A Ministry of Health-funded study led by Victoria University of Wellington’s Te Tātai Hauora o Hine Centre for Women’s Health Research has confirmed the life-saving potential for Māori women of self-testing for cervical cancer prevention.

Cervical cancer is the second leading cause of cancer death for Māori women aged 25–44 and Māori women are more than twice as likely as New Zealand European women to be diagnosed with, and three times more likely to die from, the disease.

Most cervical cancers occur in women who have either not received screening or had infrequent screening, and 34 percent of Māori women, compared with 21 percent of New Zealand European women, do not attend regular screening.

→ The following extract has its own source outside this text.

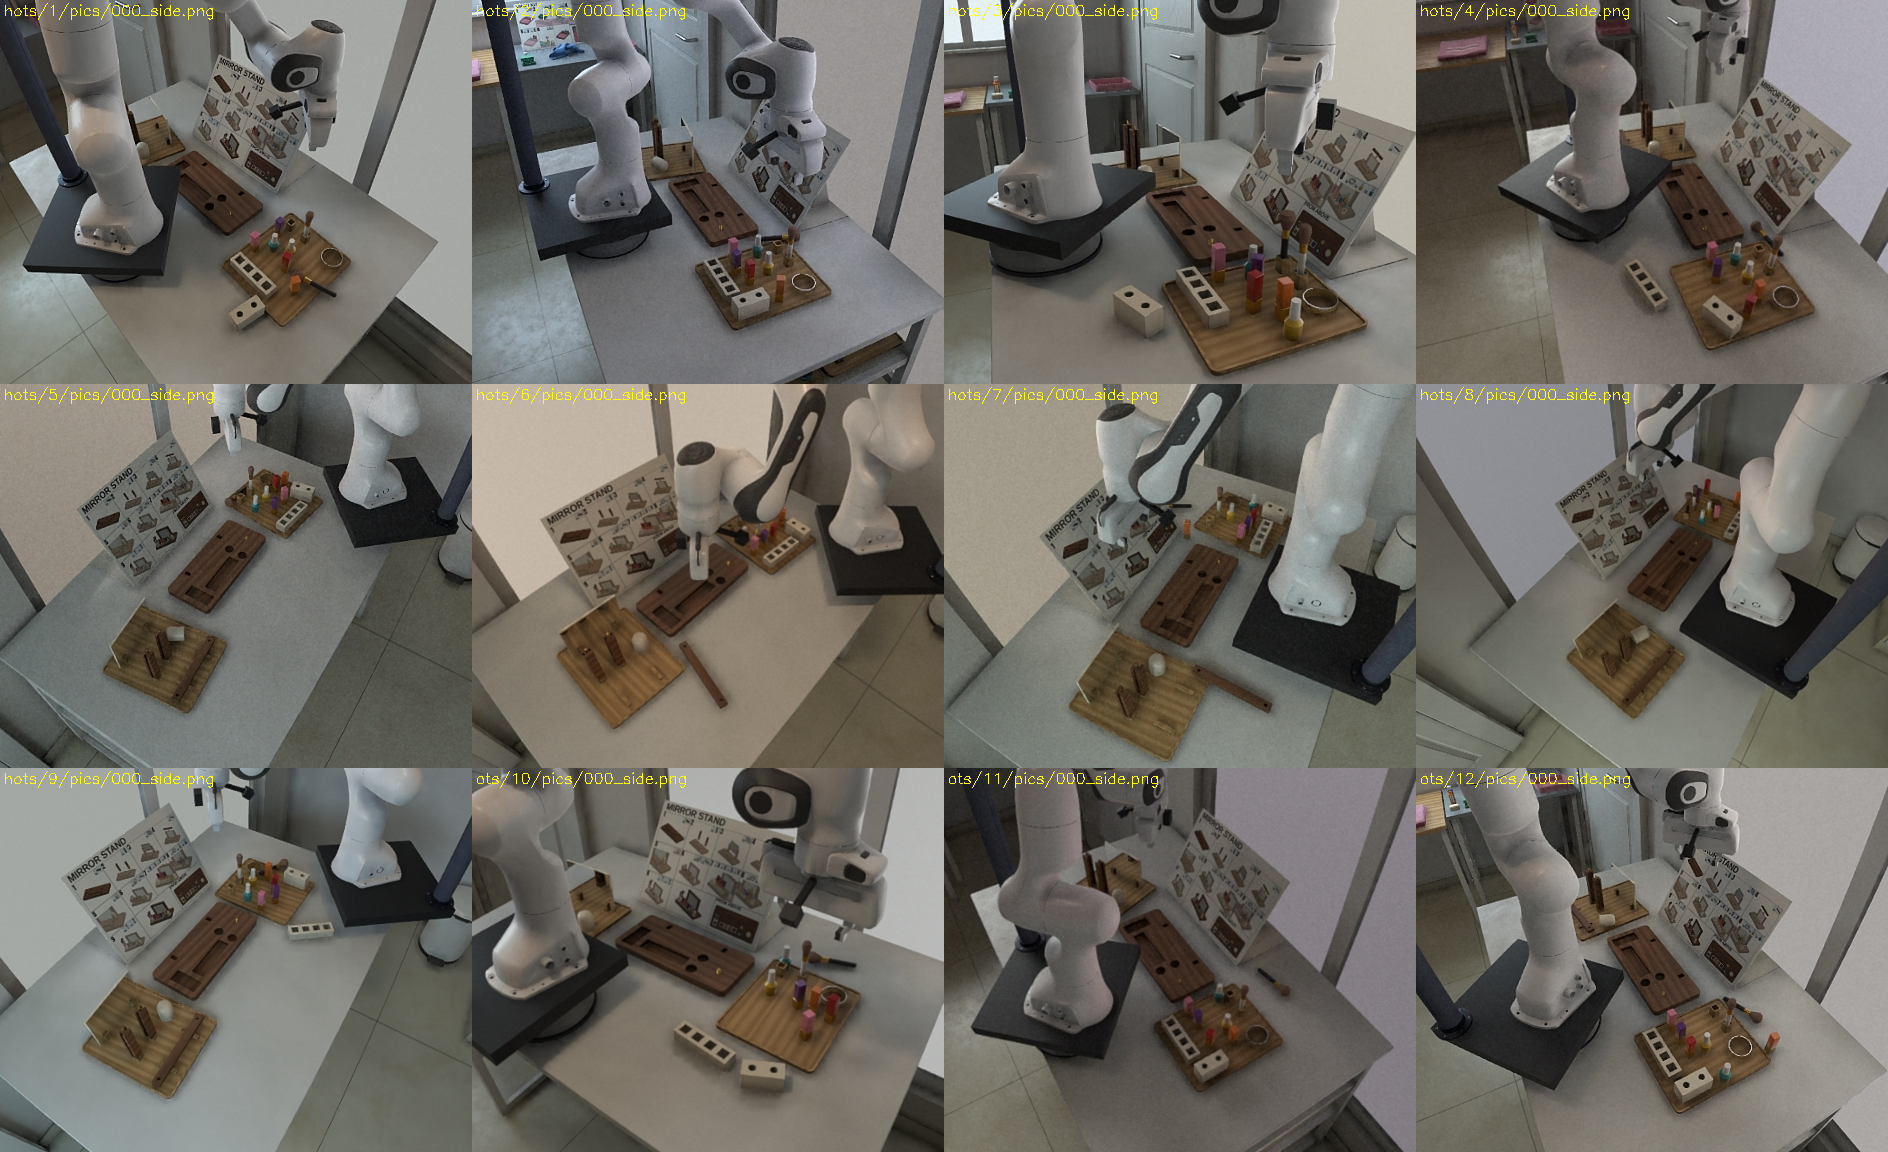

The study looked at whether Māori women who have not been screened regularly would want to do a new self-test looking for the cancer-causing Human Papilloma Virus (HPV).

HPV screening is more effective at preventing cervical cancer and its associated premature death than the current smear test and the new technology enables women to screen themselves.

The study found the most frequently cited barrier to current screening was whakamā—embarrassment, shyness, and/or reticence. A lack of time and fear of discomfort or pain were also leading barriers.

But three out of four study participants would be likely or very likely to do a self-test for HPV, with nine out of ten reporting being likely or very likely to attend a follow-up if they tested positive.

The findings are informing the ongoing development of the Ministry of Health’s National Cervical Screening Programme, with self-testing being explored as an option for making screening more accessible once HPV primary screening is introduced.

International HPV self-testing acceptability studies of other Indigenous and ethnic minority women had similar findings but this is the first study of Māori women.

The study, conducted through face-to-face hui (meetings) and a survey, involved more than 500 Māori women, as well as healthcare providers such as smear/sample takers, general practitioners, nurses and clinic staff.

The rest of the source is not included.